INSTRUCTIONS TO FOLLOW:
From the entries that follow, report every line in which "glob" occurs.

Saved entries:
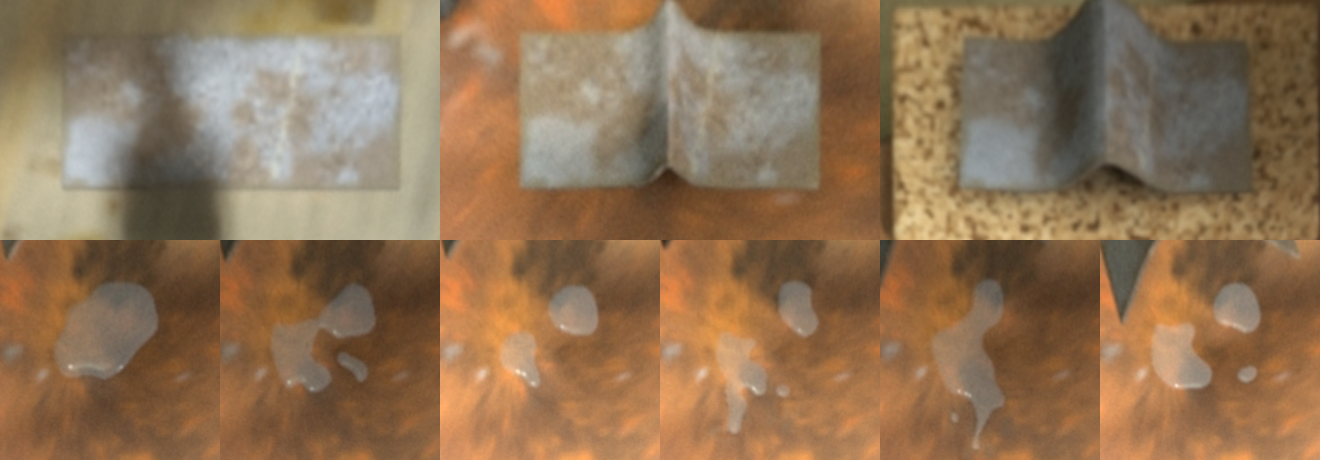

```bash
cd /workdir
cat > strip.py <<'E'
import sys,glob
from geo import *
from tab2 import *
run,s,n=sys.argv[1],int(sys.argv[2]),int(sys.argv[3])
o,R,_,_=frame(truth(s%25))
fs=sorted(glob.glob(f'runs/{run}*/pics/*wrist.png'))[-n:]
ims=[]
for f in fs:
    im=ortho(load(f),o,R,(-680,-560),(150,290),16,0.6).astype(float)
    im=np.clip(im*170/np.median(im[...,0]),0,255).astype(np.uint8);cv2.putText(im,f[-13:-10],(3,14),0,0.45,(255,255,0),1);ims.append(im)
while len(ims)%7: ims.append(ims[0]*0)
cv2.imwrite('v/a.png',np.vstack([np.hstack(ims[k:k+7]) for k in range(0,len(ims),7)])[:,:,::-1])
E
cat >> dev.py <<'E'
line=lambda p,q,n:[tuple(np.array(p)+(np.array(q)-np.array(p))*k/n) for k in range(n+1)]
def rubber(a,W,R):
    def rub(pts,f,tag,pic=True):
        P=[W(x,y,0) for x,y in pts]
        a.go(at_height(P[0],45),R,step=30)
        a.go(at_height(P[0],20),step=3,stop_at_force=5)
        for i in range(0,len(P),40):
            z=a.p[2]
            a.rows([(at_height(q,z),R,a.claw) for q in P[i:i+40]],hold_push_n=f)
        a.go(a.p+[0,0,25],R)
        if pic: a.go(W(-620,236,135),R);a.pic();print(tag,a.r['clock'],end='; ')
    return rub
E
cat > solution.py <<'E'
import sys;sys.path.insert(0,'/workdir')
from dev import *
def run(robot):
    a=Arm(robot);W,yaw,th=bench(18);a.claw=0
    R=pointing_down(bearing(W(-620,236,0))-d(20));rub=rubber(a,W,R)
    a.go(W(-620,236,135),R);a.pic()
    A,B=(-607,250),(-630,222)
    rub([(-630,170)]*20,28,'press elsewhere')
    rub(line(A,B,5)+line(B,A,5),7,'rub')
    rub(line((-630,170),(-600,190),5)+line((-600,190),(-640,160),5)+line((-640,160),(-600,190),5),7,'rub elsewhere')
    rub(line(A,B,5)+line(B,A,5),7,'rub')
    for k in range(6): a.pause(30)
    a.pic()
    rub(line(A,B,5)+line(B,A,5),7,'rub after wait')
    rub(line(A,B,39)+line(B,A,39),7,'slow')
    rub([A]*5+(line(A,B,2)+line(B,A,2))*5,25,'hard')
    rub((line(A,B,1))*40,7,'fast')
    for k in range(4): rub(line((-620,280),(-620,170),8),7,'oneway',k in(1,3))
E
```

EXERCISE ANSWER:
import sys,glob
fs=sorted(glob.glob(f'runs/{run}*/pics/*wrist.png'))[-n:]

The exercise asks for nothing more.